Yine kazananlardan birinin de Macaristan’ın popülist sağ lideri Viktor Orban olacağı kesin; Orban’ın daha birkaç ay önce NATO zirve toplantısı için gittiği ABD’de Trump’u da ayrıca ziyaret ettiği unutulmamalı. Aynı Orban, aynı dönemde “AB dönem Başkanı” sıfatıyla Rusya’ya gidip, Putin’le de bir görüşme yaparak, AB içindeki müttefiklerine - deyim yerindeyse - ters köşe yapmıştı. Orban’ın Ukrayna meselesinde hem Putin, hem de Trump açısından “güvenilir arabulucu” olması kimseyi şaşırtmasın.

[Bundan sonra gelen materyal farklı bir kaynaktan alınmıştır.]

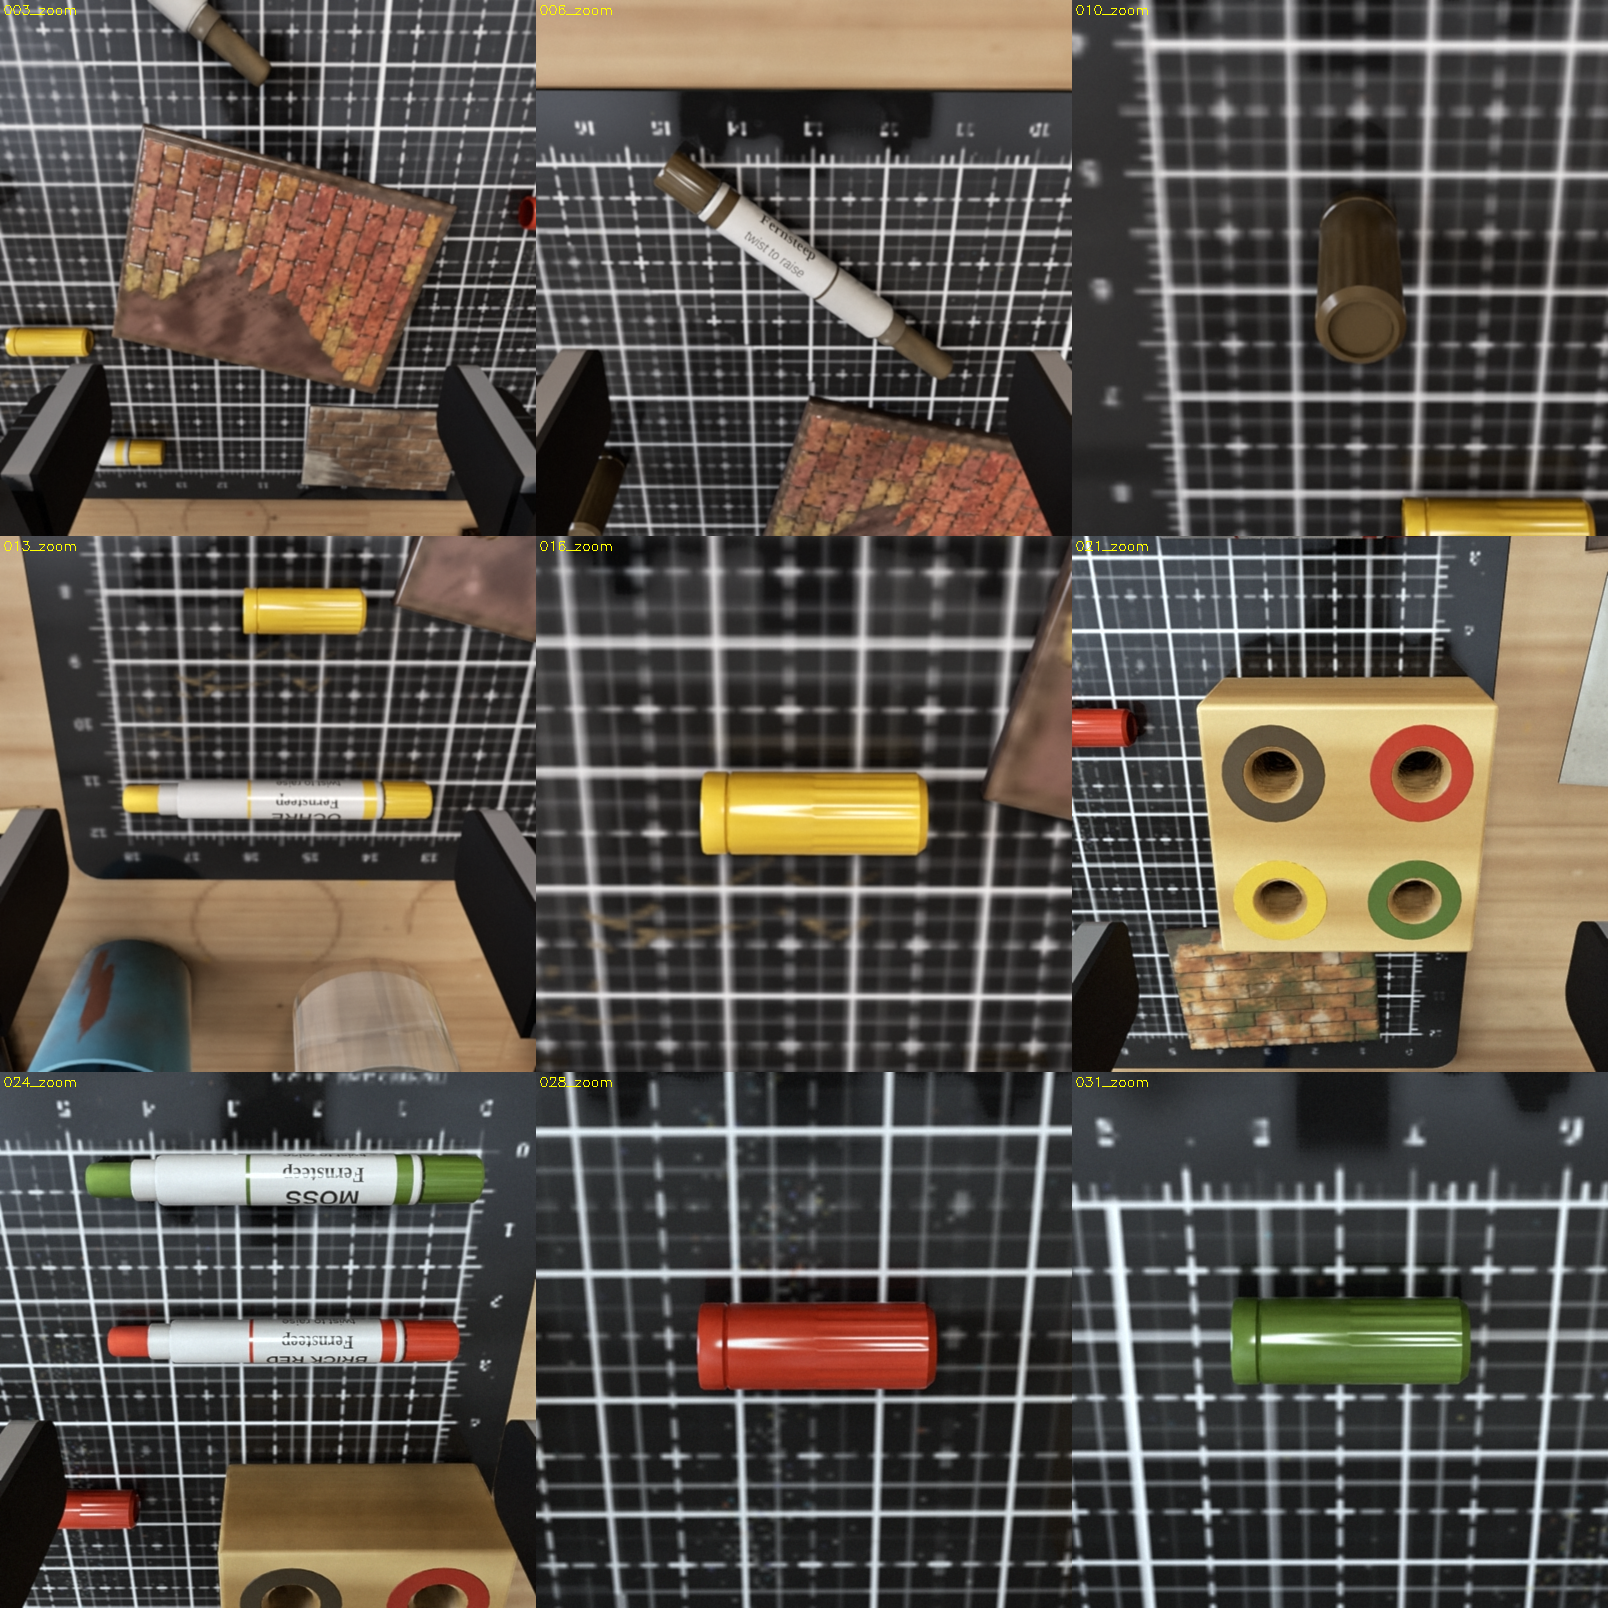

Bir başka kazananın da İsrail Başbakanı Netanyahu olacağı kesin gibi; Netanyahu aslında kişisel olarak Trump’la öyle çok iyi ilişkilere sahip değil. Ancak Trump’ın İsrail’i kayıran politikalarının, Netanyahu’yu 7 Ekim sonrasında Gazze’de taş üzerinde taş bırakmayacak soykırıma varan operasyonları yapmak konusunda cesaretlendiren unsurlardan biri olduğu da unutulmamalı.
Trump’ın seçilmesinin Türkiye’yi sadece dış politik açıdan değil, içerde de büyük ölçüde etkilemesi mümkün.
MHP Lideri Bahçeli’nin PKK elebaşısı Öcalan üzerinden başlattığı yeni açılımının zamanlaması, ABD’deki Başkanlık seçimleriyle son derece uyumlu. Türkiye’de iktidara yakın kesimler ABD’de Trump’ı başkan olarak görmek istediklerini gizlemiyorlardı zaten. Şimdi Trump’ın seçilmesiyle, Türkiye’nin de gözünü terör meselesine, buna bağlı olarak da Suriye’ye çevirmesi kaçınılmaz görünüyor.
Trump bir önceki Başkanlık döneminde -Biden’ın dört yıllık döneminin aksine- Cumhurbaşkanı Erdoğan ile kişisel ilişki kurmaktan kaçınmamıştı. Hatta Trump-Erdoğan arasındaki bir telefon görüşmesinde ABD Başkanı olarak Trump Suriye’deki Amerikan askerlerinin çekileceği sözünü bile vermiştir. Trump’ın bu sözü daha sonra Amerikan bürokrasisinin devreye girmesiyle kadük olmuş, Amerikan askerleri Suriye’nin kuzeydoğusunda PKK terör örgütü bağlantılı PYD-YPG’yi koruyup kollamaya devam etmişlerdi.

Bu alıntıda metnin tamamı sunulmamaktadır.